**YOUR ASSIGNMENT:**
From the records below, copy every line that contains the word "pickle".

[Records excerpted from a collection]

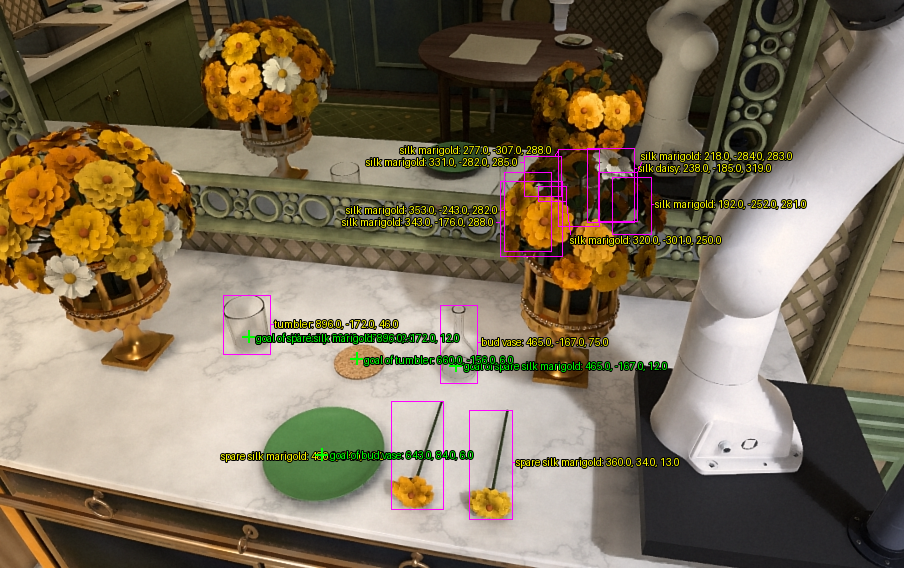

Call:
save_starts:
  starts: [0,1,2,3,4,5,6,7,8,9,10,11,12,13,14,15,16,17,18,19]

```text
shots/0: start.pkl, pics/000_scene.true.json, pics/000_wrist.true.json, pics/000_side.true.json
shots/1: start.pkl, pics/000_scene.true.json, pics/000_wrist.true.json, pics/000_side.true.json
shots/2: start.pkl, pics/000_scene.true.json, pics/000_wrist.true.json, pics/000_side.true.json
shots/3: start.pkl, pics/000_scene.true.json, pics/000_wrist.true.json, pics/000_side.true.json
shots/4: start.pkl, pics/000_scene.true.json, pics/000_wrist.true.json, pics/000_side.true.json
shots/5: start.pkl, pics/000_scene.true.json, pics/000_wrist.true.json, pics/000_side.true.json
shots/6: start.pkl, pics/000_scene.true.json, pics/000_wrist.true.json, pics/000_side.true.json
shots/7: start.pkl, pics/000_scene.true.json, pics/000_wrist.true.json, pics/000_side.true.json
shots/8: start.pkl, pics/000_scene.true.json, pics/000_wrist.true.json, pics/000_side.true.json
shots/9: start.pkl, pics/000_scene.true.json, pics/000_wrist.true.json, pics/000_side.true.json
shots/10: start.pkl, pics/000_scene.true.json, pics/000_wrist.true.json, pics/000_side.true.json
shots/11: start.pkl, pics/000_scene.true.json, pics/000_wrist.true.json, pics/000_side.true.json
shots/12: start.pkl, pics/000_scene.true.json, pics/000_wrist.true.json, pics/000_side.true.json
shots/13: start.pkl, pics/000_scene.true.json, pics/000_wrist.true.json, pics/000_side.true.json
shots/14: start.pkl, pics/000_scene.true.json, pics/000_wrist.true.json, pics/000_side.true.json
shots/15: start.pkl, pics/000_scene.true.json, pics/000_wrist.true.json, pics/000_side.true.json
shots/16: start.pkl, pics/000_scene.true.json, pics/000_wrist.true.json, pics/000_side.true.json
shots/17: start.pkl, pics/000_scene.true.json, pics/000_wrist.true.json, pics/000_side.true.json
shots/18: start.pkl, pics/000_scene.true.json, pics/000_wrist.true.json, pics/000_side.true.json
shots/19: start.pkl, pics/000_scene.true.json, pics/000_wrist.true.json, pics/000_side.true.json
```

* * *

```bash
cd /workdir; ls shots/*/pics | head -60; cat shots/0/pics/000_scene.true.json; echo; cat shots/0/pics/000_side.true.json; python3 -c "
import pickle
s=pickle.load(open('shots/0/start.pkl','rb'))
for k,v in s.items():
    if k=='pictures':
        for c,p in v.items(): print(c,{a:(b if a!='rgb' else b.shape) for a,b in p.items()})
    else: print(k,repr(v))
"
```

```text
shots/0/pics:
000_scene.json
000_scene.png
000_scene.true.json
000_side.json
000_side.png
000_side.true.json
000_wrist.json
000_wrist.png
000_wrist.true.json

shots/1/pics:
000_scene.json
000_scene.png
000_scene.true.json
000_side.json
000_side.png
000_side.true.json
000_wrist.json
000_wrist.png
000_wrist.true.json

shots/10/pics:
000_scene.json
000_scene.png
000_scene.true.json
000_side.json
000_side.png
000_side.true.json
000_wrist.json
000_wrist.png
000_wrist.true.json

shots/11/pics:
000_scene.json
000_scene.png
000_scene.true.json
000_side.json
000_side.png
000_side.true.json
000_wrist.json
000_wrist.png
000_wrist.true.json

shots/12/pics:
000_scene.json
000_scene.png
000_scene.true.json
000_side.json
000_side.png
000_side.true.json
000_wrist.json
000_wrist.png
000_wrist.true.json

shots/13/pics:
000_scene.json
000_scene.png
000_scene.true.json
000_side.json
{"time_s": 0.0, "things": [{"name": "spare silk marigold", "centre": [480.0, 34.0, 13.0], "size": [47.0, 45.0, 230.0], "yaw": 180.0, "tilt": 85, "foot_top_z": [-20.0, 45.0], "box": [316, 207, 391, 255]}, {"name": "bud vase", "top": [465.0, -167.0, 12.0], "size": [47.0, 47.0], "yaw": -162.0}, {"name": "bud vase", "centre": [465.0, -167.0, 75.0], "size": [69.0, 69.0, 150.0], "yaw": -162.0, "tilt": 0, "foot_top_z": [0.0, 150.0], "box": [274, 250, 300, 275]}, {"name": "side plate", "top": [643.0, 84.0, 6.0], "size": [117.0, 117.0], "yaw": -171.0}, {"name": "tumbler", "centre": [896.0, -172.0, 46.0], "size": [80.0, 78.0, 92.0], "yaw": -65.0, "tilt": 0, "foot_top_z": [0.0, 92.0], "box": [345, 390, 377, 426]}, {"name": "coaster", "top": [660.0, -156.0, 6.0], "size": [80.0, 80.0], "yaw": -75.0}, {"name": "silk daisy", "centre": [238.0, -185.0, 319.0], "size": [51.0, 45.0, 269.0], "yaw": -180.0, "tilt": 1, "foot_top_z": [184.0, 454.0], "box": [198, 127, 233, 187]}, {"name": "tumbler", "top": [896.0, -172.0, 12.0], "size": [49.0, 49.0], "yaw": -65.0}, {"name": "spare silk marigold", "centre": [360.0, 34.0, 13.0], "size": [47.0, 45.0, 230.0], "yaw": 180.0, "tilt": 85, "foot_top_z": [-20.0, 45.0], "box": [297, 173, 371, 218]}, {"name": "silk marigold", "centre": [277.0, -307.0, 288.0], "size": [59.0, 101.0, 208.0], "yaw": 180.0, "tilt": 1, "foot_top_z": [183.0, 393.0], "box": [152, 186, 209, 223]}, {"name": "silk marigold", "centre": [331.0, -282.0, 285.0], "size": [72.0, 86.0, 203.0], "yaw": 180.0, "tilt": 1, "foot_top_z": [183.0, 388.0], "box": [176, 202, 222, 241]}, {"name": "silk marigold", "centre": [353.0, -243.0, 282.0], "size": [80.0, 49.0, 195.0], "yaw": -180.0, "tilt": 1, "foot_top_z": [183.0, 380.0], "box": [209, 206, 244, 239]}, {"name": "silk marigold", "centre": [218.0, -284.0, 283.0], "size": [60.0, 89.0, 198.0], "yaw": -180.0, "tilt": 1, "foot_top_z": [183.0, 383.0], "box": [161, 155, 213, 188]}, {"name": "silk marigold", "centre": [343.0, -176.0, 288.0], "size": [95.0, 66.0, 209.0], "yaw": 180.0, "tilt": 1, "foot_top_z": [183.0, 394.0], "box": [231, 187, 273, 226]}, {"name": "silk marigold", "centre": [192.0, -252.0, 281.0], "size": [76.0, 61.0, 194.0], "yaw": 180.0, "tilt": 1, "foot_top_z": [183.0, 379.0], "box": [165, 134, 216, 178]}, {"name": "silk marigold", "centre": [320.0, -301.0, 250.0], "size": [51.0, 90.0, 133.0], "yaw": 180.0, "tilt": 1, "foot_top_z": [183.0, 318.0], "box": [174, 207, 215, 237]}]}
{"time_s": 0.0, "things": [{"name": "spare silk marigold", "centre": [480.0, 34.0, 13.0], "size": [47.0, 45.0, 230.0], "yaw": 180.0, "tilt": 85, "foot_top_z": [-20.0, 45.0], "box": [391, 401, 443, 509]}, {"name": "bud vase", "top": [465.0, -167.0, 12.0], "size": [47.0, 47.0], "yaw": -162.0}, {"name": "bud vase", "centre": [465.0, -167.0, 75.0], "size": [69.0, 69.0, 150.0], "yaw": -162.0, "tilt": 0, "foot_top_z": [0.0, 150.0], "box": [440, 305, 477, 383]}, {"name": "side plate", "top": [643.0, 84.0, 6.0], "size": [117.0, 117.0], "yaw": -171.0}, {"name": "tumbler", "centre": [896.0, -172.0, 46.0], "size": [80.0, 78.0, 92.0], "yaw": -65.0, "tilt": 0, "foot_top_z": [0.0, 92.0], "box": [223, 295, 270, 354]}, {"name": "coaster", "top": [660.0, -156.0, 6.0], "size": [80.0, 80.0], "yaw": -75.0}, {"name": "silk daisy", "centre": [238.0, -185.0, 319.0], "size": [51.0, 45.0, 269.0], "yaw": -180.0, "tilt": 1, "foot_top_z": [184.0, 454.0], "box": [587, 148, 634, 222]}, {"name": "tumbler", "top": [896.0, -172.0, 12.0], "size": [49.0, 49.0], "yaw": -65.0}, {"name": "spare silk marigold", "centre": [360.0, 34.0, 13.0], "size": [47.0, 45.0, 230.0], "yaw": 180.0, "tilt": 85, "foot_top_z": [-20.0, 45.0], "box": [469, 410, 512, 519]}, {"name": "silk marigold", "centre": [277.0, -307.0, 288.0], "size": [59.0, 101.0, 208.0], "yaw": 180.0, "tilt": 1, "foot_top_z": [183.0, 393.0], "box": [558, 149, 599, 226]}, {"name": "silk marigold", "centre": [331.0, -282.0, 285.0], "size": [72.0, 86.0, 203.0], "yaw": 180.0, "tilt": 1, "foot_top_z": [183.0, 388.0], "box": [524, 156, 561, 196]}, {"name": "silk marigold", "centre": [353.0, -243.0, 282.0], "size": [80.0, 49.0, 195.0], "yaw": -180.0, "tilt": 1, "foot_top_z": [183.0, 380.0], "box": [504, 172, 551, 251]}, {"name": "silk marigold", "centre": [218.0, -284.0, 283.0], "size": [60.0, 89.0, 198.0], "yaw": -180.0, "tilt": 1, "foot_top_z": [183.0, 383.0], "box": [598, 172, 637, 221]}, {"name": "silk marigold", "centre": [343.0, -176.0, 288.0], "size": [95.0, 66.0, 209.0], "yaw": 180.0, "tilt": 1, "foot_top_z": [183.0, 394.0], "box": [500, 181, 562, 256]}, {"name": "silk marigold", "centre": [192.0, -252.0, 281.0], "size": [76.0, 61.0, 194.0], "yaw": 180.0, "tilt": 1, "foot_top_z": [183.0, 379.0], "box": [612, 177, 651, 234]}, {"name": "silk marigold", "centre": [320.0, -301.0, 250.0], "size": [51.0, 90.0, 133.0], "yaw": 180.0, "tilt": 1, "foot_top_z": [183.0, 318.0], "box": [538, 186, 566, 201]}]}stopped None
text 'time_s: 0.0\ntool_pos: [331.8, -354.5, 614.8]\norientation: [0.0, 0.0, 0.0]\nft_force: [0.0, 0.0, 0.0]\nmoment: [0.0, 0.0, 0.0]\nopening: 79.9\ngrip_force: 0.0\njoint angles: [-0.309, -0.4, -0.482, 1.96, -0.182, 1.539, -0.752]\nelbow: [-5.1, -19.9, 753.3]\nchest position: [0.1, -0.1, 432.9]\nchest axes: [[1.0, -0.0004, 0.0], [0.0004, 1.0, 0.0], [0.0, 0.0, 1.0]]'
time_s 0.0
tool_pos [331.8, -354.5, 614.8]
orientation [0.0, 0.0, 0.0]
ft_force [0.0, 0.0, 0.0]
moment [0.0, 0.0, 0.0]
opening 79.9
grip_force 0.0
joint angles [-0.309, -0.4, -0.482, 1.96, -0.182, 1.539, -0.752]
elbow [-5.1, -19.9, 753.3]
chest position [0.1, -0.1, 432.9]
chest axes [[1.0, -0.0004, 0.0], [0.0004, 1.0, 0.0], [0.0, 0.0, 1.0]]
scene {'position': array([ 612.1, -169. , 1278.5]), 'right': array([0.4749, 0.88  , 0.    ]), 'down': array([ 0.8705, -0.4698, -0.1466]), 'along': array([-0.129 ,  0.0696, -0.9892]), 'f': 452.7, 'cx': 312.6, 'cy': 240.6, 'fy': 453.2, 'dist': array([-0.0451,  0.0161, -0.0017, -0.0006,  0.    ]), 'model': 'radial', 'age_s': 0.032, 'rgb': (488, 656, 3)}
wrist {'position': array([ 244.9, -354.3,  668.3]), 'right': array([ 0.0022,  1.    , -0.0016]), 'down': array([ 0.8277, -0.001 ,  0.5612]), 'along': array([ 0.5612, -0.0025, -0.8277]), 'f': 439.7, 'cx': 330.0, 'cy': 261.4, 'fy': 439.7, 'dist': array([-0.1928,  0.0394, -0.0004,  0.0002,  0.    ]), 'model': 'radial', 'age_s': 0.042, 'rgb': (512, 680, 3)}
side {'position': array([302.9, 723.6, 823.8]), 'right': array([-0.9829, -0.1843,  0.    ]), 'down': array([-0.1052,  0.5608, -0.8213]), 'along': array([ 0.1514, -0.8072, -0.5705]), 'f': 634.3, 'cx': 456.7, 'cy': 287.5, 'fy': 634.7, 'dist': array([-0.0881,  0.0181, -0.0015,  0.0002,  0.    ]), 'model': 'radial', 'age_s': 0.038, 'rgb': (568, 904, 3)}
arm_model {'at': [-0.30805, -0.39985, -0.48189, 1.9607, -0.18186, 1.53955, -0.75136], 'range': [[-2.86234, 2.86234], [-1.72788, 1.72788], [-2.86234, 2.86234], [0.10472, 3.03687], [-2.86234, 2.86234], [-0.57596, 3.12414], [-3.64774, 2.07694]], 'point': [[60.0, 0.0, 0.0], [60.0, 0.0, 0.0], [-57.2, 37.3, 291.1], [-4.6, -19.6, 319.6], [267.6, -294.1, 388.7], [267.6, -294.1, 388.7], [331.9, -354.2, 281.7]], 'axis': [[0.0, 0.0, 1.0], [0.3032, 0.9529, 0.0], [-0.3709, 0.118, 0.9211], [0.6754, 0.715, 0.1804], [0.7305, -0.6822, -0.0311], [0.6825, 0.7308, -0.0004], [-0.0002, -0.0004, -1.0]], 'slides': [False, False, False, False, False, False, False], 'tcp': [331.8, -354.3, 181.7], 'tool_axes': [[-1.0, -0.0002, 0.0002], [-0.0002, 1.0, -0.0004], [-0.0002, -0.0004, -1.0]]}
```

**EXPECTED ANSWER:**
import pickle
s=pickle.load(open('shots/0/start.pkl','rb'))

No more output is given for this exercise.